Se no horizonte se forma um espectro q parece q vai nos derrubar, é melhor não se precipitar, não enfrentar a força descomunal de frente. Devemos nos posicionar de viés, manter o olhar fixo na ameaça, aguardar q a onda comece a vir em nossa direção e, só então, /tchibum/, mergulhar nos desviando do perigo. A onda continua seu caminho e nós, usando nossa inteligência, fomos obrigados a fazer uma capitulação temporária, mas vencemos no final.
Quando entramos num mar q não nos dá pé, não servirá de nada nos debater, pensando "eu não acredito q isso tá acontecendo, eu não mereço isso, sou inocente, sou uma boa pessoa, isso é injusto, q q eu fiz pra merecer isso? etcs, etcs, etcs..." Em suma, ter uma "atitude", mesmo de defesa duma honra merecida, diante dum revés, nada mais é q BURRICE. É preciso ter "jogo de cintura" e ser capaz de ter estômago para "dançar conforme a música" e sobreviver, ao menos imediatamente, quando a situação está manifestamente contra nós.
Não podemos ser simplistas, inocentes, de peito aberto, sem reservas, duelando quixotescamente contra o mundo inteiro. Devemos ser capazes de apreender nossa própria pequenez, como muitas vezes somos coadjuvantes elencados nas farsas alheias, e q muitas vezes é preciso fingir q nos conformamos com nosso papel secundário.

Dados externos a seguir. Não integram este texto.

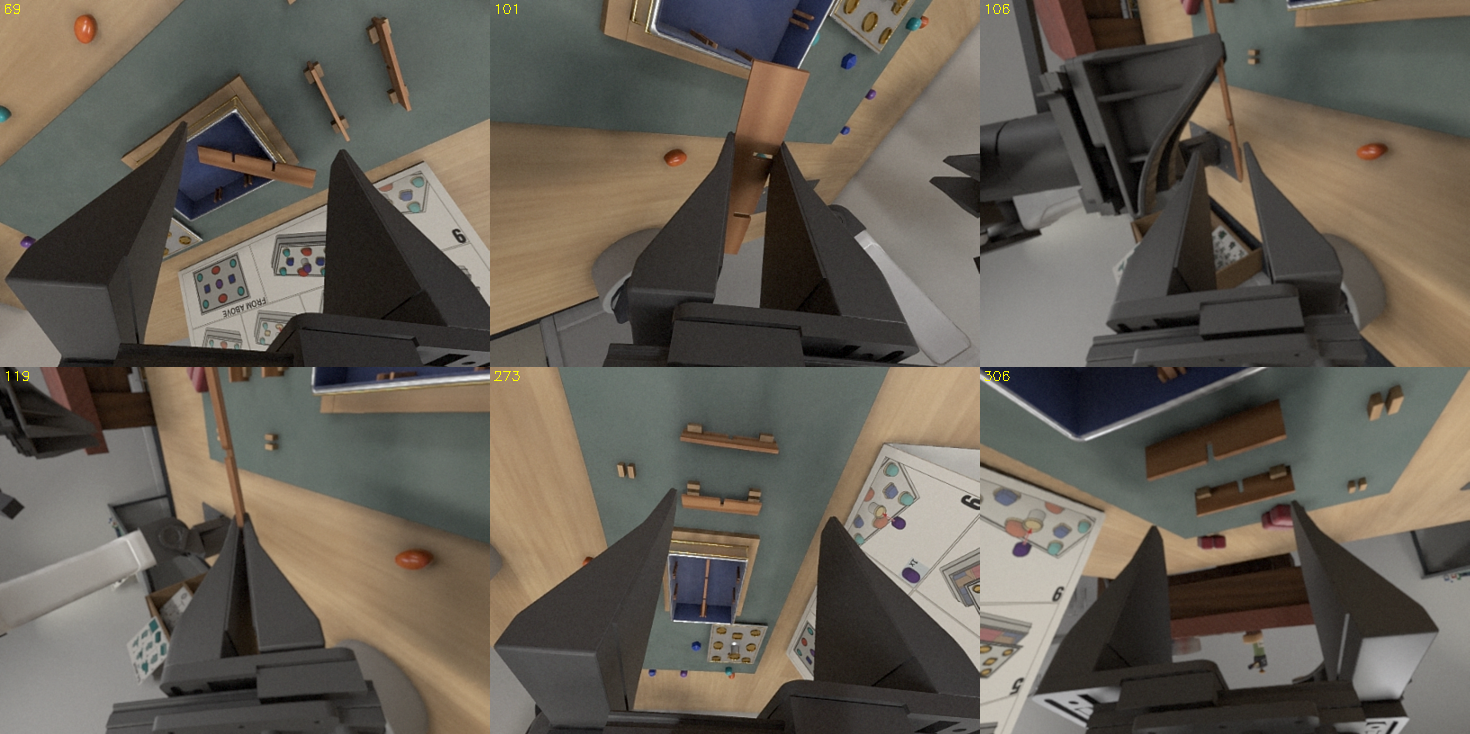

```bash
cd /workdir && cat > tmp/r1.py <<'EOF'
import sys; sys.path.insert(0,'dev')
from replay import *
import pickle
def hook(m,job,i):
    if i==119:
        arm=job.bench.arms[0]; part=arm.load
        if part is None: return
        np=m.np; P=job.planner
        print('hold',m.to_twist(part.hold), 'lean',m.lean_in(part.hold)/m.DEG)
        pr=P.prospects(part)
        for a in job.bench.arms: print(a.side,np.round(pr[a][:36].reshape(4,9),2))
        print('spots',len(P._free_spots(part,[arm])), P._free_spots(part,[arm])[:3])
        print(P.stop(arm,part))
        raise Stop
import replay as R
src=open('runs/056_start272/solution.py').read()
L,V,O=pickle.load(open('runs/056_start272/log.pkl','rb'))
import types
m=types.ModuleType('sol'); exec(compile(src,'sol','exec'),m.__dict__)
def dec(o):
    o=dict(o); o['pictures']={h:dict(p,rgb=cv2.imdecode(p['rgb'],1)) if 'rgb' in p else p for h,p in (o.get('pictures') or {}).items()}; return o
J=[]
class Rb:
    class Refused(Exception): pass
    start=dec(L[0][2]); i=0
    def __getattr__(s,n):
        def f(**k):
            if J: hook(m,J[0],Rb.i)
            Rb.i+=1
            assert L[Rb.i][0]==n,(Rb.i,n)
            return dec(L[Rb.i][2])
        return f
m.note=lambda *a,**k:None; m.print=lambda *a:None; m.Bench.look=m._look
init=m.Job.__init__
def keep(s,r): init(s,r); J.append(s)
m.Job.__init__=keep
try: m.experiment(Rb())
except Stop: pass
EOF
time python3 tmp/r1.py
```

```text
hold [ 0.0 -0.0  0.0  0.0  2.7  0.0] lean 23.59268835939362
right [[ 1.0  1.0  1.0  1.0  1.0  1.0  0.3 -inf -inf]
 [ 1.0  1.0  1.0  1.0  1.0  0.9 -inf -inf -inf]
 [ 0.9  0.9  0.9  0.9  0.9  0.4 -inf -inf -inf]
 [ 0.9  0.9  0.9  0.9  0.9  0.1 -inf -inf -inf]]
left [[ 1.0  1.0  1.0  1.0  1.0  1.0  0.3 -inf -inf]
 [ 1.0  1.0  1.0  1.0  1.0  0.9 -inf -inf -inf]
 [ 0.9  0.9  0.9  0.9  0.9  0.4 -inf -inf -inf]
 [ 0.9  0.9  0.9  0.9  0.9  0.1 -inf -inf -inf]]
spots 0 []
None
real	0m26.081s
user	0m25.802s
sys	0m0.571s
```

É preciso ao menos 3 décadas de experiência em natação no fluxo da realidade para começar a saber boiar no marasmo confortável do cotidiano pequeno-burguês, e então ganhar confiança para se lançar na arrebentação da infindas possibilidades q podemos lutar para conquistar, sabendo do risco de morrer na praia.
Até pouco tempo atrás, eu me debatia desesperadamente contra tudo q me acontecia e contra todos q conhecia. Tinha muito medo de soltar do deck seguro das minhas lembranças e projetos passados. Acho q já compreendi q devo perder o medo, relaxar meus músculos, reaprender a boiar na maré calma e reaprender a nadar no mar agitado. Acho q decidi "mudar de estratégia". Acho q percebi o valor, ou a necessidade social, de "fazer cara de paisagem", "se fazer de sonsa" e do "me engana q eu gosto".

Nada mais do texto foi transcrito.